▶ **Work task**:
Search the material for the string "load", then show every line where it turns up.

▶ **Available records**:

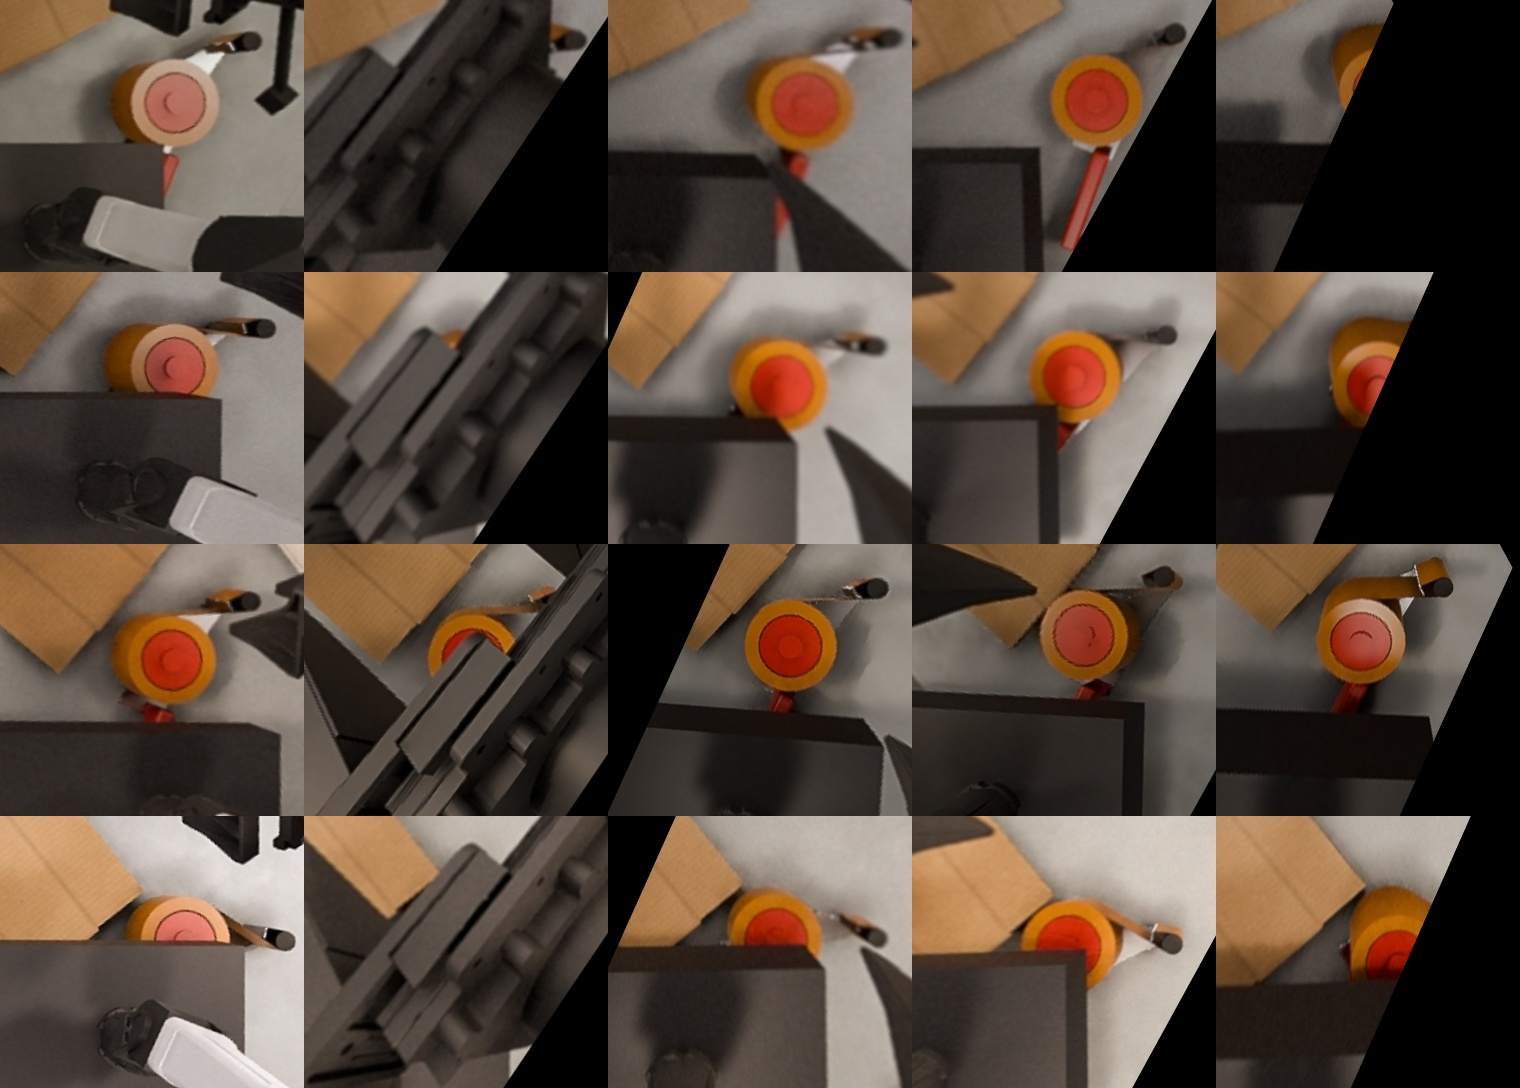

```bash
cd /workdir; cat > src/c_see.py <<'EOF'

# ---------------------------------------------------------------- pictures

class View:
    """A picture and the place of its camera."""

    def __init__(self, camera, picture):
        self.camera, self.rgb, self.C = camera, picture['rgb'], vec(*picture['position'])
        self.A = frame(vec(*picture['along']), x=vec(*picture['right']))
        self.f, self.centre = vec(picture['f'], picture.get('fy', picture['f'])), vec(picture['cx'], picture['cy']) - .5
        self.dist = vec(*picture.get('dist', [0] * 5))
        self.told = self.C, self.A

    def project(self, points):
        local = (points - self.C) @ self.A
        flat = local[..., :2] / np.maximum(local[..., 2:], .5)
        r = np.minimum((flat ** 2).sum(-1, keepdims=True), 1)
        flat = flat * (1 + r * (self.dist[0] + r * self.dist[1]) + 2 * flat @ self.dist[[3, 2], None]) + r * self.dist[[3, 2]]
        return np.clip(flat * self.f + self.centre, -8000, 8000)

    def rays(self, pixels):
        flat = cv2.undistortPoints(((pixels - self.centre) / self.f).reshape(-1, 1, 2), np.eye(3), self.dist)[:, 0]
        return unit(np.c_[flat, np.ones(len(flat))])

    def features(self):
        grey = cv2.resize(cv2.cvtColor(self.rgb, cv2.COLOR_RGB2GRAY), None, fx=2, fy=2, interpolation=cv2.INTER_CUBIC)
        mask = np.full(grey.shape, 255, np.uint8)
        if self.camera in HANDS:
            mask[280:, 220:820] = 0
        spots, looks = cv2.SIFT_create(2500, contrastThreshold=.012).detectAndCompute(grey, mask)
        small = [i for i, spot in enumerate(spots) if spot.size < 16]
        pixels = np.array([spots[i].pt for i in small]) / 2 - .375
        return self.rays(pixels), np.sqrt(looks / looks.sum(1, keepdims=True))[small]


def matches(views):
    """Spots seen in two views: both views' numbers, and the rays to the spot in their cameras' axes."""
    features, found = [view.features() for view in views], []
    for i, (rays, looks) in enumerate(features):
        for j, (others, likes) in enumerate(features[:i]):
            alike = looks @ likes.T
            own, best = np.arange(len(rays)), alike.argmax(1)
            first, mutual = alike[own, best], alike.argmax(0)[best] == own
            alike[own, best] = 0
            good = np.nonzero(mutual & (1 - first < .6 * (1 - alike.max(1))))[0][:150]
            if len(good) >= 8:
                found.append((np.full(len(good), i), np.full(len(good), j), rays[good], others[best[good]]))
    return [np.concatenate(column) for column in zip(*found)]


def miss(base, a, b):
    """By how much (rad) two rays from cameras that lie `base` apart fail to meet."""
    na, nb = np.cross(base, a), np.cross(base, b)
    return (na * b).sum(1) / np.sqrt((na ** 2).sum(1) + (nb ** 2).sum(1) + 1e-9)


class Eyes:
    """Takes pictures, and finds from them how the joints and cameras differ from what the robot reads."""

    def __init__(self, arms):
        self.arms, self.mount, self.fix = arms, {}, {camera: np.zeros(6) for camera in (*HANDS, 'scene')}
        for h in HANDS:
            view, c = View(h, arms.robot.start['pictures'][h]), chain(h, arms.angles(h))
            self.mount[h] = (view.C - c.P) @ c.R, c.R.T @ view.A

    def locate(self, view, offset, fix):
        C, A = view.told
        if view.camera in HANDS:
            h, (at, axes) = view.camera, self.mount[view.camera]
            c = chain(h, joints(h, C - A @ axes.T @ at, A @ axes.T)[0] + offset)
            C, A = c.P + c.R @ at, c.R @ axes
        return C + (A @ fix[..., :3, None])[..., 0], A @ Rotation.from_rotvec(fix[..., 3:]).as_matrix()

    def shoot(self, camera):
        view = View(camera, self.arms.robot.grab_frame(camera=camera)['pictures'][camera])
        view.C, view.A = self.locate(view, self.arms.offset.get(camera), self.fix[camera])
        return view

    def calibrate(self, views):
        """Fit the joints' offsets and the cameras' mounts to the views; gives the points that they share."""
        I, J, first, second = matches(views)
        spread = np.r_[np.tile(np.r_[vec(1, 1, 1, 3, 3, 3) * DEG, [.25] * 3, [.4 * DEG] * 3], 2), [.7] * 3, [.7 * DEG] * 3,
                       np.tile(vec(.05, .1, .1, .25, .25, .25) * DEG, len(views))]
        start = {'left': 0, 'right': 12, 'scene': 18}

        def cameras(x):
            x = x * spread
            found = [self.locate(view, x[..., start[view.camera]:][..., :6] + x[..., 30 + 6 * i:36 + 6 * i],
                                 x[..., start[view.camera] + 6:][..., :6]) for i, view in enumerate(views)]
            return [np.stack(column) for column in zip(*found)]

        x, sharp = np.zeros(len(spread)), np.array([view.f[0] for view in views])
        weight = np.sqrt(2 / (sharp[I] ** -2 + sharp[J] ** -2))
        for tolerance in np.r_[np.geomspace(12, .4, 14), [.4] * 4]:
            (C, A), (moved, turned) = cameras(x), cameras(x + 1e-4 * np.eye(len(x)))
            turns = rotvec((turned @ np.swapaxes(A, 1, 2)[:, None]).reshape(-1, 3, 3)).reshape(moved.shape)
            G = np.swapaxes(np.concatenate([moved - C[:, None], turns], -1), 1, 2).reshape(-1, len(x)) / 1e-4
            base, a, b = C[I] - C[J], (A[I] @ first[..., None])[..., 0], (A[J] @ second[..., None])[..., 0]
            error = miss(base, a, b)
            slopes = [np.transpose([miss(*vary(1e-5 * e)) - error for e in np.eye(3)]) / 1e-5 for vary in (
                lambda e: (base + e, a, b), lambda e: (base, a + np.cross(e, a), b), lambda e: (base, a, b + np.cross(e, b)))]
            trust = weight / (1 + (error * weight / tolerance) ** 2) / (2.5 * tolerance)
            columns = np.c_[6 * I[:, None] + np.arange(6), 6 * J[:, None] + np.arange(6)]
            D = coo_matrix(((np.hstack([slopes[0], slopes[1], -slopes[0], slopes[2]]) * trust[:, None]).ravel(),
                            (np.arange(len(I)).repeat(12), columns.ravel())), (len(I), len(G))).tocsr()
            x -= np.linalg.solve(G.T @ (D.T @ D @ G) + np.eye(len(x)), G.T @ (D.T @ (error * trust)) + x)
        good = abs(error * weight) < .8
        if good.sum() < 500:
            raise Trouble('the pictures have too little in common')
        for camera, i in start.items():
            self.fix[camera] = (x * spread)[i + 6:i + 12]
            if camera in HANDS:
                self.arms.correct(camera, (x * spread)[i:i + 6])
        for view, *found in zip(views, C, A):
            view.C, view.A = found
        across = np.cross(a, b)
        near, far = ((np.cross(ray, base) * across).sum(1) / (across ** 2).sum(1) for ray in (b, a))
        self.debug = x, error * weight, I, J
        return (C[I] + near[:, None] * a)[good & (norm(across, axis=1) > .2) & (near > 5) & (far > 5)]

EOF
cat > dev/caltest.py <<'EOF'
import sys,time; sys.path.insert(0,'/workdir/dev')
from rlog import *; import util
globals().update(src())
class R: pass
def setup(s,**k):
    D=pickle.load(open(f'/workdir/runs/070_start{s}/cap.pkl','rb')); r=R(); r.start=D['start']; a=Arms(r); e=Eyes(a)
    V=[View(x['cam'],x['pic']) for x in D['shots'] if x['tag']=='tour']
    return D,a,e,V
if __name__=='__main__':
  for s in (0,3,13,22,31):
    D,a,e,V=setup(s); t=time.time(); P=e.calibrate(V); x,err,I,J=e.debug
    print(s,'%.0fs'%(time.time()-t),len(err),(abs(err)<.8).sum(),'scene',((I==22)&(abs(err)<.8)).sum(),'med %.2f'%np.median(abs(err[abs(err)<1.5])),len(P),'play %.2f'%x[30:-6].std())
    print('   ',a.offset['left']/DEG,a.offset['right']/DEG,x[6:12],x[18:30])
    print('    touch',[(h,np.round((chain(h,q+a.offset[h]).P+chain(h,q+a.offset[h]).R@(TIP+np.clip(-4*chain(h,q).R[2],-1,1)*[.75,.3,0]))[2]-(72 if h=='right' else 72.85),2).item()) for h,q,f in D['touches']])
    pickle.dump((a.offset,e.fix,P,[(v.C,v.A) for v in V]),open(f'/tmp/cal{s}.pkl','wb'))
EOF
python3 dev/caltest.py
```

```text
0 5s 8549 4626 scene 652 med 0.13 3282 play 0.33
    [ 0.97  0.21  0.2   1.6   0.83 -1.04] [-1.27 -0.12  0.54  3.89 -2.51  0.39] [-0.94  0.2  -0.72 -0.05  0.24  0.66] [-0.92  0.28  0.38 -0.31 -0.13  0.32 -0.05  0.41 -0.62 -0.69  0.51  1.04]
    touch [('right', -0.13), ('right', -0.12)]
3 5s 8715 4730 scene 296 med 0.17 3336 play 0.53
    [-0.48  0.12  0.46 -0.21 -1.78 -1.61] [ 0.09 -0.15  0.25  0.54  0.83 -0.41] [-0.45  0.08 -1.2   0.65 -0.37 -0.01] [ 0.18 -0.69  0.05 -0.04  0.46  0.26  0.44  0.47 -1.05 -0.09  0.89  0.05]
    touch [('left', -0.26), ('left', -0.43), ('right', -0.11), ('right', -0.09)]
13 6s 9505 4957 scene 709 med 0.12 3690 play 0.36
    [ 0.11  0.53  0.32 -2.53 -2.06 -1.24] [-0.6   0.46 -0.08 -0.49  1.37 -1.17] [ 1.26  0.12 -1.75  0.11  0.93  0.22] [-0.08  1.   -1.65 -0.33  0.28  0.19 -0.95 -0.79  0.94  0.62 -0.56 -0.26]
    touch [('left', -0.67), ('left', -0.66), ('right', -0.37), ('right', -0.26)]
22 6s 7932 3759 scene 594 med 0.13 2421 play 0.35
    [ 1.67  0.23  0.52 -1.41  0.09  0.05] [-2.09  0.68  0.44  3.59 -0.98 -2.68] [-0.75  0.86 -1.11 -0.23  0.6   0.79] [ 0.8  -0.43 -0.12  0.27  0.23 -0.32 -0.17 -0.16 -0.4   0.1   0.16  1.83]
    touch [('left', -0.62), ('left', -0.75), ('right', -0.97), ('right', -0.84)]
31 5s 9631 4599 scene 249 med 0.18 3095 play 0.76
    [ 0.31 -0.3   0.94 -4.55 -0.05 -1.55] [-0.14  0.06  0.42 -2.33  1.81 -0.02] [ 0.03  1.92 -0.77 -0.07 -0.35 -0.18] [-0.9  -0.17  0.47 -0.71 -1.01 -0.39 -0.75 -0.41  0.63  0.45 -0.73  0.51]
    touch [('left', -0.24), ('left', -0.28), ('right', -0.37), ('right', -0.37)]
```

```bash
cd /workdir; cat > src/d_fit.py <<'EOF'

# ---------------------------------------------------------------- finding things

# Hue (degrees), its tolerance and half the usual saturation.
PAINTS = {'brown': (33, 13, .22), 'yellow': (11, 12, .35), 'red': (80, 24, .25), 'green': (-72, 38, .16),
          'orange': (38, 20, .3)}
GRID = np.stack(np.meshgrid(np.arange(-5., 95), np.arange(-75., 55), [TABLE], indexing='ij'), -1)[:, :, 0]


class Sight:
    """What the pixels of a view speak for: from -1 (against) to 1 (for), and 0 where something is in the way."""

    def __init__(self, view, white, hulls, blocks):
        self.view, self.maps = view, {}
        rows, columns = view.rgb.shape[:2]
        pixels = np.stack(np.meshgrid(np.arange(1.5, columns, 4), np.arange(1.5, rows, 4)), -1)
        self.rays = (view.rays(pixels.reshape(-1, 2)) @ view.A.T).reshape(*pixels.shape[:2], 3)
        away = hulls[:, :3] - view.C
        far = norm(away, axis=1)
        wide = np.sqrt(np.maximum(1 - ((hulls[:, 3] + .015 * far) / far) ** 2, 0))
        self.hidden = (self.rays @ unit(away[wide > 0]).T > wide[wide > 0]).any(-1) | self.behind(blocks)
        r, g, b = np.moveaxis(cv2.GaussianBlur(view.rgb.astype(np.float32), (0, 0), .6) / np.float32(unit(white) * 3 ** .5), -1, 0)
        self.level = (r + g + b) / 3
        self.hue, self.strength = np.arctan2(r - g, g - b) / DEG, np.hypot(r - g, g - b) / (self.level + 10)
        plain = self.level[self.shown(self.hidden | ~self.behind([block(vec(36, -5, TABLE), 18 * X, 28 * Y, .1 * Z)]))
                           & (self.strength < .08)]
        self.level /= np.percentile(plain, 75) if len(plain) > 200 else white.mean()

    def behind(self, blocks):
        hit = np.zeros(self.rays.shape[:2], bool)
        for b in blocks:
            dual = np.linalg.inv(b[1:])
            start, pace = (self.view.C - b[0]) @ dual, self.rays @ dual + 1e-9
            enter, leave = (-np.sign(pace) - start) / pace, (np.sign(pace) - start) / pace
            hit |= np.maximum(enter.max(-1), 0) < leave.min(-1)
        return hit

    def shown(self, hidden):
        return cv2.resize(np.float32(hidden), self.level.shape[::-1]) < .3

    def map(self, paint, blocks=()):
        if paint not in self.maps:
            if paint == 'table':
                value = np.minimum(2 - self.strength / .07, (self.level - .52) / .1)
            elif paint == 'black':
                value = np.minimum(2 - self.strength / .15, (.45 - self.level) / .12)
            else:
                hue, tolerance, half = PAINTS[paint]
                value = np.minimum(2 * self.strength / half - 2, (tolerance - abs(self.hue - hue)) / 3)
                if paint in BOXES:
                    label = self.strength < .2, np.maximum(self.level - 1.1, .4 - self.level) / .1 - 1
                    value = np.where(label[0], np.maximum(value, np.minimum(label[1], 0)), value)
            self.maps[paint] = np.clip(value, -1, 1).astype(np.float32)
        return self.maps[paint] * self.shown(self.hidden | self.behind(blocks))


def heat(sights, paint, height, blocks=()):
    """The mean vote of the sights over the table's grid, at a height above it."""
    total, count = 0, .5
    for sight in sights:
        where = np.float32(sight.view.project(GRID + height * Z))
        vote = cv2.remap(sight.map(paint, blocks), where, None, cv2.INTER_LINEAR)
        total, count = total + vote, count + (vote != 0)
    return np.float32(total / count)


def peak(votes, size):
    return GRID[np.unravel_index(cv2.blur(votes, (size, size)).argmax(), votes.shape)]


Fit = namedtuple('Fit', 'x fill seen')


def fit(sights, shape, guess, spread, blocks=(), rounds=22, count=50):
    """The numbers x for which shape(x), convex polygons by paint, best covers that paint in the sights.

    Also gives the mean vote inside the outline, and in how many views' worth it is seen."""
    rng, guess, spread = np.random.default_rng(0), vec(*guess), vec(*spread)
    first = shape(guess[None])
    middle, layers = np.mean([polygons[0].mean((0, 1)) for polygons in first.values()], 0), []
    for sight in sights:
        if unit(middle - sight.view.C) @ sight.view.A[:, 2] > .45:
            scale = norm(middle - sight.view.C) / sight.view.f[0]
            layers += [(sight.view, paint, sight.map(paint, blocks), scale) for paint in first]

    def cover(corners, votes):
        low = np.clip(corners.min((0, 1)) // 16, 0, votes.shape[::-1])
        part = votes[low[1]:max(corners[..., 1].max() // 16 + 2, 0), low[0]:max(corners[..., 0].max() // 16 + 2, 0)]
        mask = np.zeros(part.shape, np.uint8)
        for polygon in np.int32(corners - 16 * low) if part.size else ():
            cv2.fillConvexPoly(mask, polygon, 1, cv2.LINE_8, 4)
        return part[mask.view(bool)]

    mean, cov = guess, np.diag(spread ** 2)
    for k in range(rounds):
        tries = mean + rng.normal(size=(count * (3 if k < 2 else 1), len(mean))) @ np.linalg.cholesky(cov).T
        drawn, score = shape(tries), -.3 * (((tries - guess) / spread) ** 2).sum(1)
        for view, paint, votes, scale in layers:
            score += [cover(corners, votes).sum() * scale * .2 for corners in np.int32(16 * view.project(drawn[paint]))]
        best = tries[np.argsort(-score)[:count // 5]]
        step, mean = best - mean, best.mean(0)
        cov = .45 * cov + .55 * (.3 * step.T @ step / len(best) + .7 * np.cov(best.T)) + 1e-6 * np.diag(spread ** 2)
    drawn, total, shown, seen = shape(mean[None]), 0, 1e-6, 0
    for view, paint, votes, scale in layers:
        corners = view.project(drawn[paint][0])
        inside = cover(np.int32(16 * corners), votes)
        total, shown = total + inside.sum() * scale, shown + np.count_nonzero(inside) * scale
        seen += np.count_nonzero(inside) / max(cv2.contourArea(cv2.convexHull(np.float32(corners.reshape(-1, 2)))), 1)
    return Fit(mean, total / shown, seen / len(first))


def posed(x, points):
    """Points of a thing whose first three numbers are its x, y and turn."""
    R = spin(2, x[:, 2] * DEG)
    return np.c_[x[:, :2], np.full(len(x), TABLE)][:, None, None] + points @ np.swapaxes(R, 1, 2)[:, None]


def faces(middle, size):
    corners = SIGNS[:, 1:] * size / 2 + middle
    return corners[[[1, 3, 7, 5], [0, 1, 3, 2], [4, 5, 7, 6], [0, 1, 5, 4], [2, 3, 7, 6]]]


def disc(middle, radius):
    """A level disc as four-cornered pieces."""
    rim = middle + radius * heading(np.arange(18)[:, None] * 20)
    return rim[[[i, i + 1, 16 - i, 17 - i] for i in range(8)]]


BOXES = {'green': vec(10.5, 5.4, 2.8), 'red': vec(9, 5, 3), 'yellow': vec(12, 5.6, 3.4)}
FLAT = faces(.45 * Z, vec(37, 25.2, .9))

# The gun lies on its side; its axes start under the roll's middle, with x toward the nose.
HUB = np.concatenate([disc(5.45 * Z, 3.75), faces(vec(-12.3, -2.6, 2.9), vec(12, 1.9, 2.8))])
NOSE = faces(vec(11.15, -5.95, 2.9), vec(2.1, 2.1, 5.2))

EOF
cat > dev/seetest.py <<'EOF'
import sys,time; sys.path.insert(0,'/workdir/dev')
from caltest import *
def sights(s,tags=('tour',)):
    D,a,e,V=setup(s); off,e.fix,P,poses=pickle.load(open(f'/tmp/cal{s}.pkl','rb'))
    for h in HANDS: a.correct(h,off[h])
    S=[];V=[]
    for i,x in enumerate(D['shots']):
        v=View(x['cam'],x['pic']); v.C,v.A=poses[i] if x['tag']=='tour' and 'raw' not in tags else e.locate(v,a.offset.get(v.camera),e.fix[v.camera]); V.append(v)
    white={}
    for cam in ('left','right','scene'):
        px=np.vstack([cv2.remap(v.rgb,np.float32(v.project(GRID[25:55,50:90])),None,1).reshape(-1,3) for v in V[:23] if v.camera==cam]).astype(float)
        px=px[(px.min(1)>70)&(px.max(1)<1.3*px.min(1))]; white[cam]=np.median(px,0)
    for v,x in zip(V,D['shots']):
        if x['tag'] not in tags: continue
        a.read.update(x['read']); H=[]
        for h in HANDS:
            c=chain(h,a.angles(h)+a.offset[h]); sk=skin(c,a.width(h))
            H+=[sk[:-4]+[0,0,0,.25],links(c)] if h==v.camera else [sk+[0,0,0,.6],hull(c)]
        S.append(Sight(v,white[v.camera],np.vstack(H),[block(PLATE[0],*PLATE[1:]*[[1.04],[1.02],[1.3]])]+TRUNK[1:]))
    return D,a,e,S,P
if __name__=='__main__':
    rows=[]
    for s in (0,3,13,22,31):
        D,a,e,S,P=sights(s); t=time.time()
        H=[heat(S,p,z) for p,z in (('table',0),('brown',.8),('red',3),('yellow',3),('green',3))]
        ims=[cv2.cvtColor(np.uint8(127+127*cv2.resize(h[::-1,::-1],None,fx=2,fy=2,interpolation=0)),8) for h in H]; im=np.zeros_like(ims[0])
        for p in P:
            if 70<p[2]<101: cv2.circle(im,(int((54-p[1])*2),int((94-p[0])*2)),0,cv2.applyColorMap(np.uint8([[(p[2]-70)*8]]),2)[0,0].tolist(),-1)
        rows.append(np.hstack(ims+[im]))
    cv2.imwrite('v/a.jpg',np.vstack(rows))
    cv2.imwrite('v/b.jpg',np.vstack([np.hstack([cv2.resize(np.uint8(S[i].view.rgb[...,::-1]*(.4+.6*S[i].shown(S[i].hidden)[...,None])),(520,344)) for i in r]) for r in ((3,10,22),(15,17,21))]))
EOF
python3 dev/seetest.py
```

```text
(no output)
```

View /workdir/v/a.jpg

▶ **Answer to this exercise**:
    D=pickle.load(open(f'/workdir/runs/070_start{s}/cap.pkl','rb')); r=R(); r.start=D['start']; a=Arms(r); e=Eyes(a)
    D,a,e,V=setup(s); off,e.fix,P,poses=pickle.load(open(f'/tmp/cal{s}.pkl','rb'))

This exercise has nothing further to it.